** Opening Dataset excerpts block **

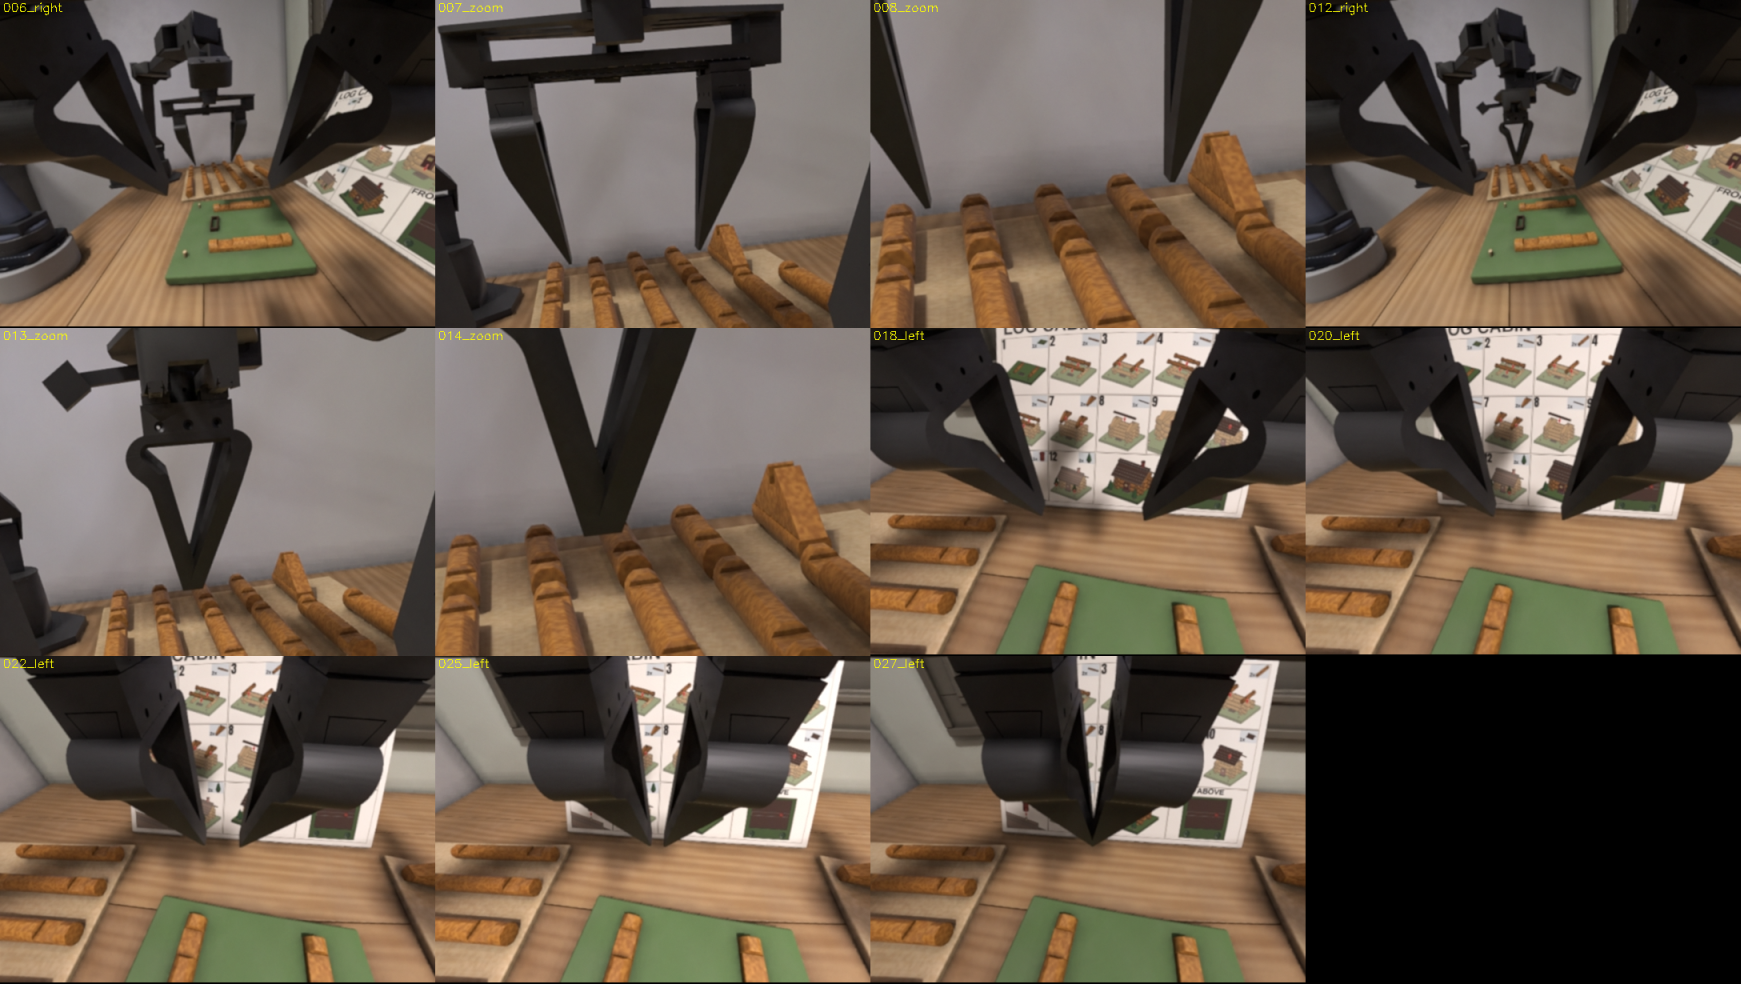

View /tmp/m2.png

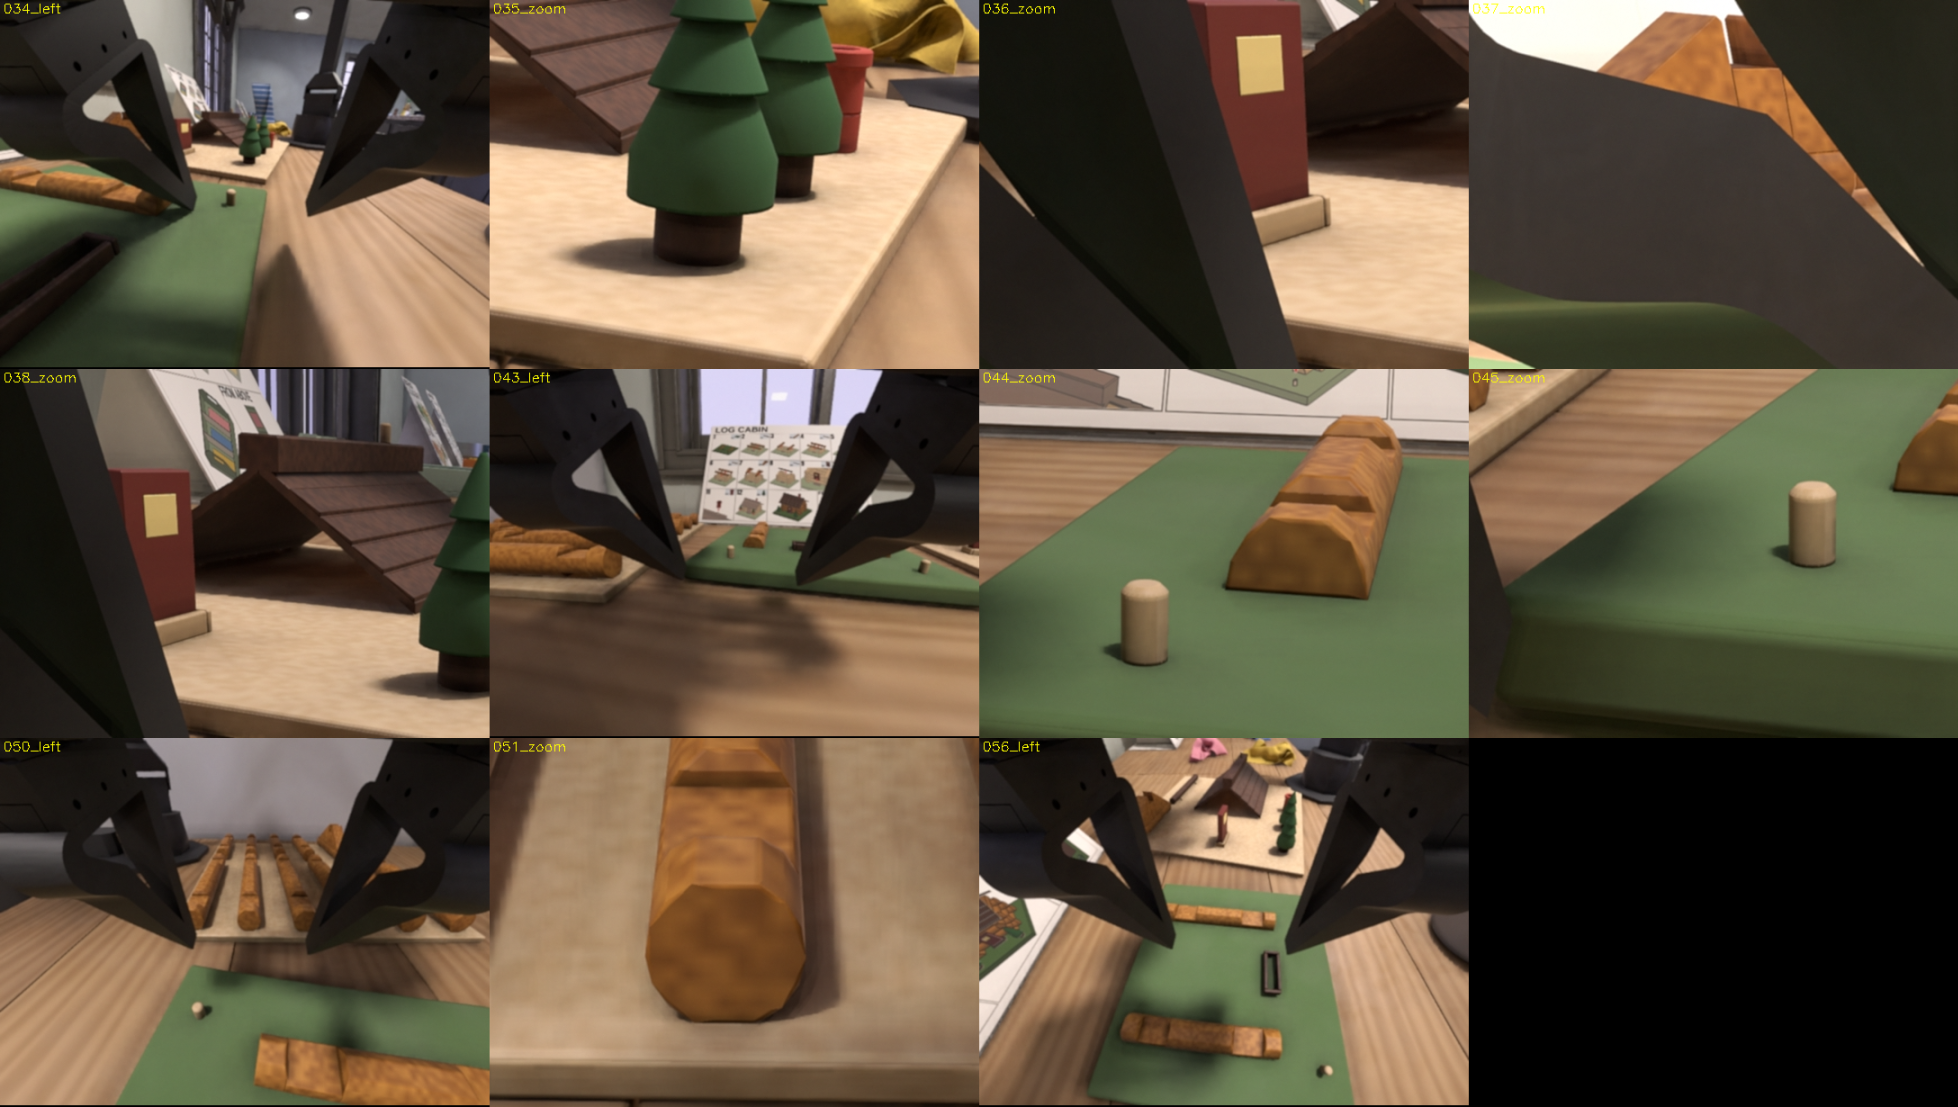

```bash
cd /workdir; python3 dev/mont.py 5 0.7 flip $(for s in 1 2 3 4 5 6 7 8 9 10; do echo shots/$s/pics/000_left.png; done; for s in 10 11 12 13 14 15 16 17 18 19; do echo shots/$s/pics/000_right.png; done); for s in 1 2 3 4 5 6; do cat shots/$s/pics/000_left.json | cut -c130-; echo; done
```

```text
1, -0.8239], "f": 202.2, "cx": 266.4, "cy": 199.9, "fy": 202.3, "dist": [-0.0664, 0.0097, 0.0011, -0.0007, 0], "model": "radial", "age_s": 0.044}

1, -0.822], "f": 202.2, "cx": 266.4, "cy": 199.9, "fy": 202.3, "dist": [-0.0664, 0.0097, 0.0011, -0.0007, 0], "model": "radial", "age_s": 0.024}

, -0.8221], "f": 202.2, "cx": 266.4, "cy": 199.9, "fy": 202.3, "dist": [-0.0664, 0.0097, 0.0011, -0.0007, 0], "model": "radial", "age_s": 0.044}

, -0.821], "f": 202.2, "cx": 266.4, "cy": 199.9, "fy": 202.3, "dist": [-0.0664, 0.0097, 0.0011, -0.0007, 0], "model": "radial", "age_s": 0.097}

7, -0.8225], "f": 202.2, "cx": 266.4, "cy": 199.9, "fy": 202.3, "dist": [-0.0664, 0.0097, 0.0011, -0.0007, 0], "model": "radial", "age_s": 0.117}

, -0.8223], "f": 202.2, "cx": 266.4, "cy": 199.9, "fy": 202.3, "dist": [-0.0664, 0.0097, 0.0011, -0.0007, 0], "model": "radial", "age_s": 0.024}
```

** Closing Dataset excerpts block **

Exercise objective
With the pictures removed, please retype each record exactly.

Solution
View /tmp/m2.png


```bash
cd /workdir; python3 dev/mont.py 5 0.7 flip $(for s in 1 2 3 4 5 6 7 8 9 10; do echo shots/$s/pics/000_left.png; done; for s in 10 11 12 13 14 15 16 17 18 19; do echo shots/$s/pics/000_right.png; done); for s in 1 2 3 4 5 6; do cat shots/$s/pics/000_left.json | cut -c130-; echo; done
```

```text
1, -0.8239], "f": 202.2, "cx": 266.4, "cy": 199.9, "fy": 202.3, "dist": [-0.0664, 0.0097, 0.0011, -0.0007, 0], "model": "radial", "age_s": 0.044}

1, -0.822], "f": 202.2, "cx": 266.4, "cy": 199.9, "fy": 202.3, "dist": [-0.0664, 0.0097, 0.0011, -0.0007, 0], "model": "radial", "age_s": 0.024}

, -0.8221], "f": 202.2, "cx": 266.4, "cy": 199.9, "fy": 202.3, "dist": [-0.0664, 0.0097, 0.0011, -0.0007, 0], "model": "radial", "age_s": 0.044}

, -0.821], "f": 202.2, "cx": 266.4, "cy": 199.9, "fy": 202.3, "dist": [-0.0664, 0.0097, 0.0011, -0.0007, 0], "model": "radial", "age_s": 0.097}

7, -0.8225], "f": 202.2, "cx": 266.4, "cy": 199.9, "fy": 202.3, "dist": [-0.0664, 0.0097, 0.0011, -0.0007, 0], "model": "radial", "age_s": 0.117}

, -0.8223], "f": 202.2, "cx": 266.4, "cy": 199.9, "fy": 202.3, "dist": [-0.0664, 0.0097, 0.0011, -0.0007, 0], "model": "radial", "age_s": 0.024}
```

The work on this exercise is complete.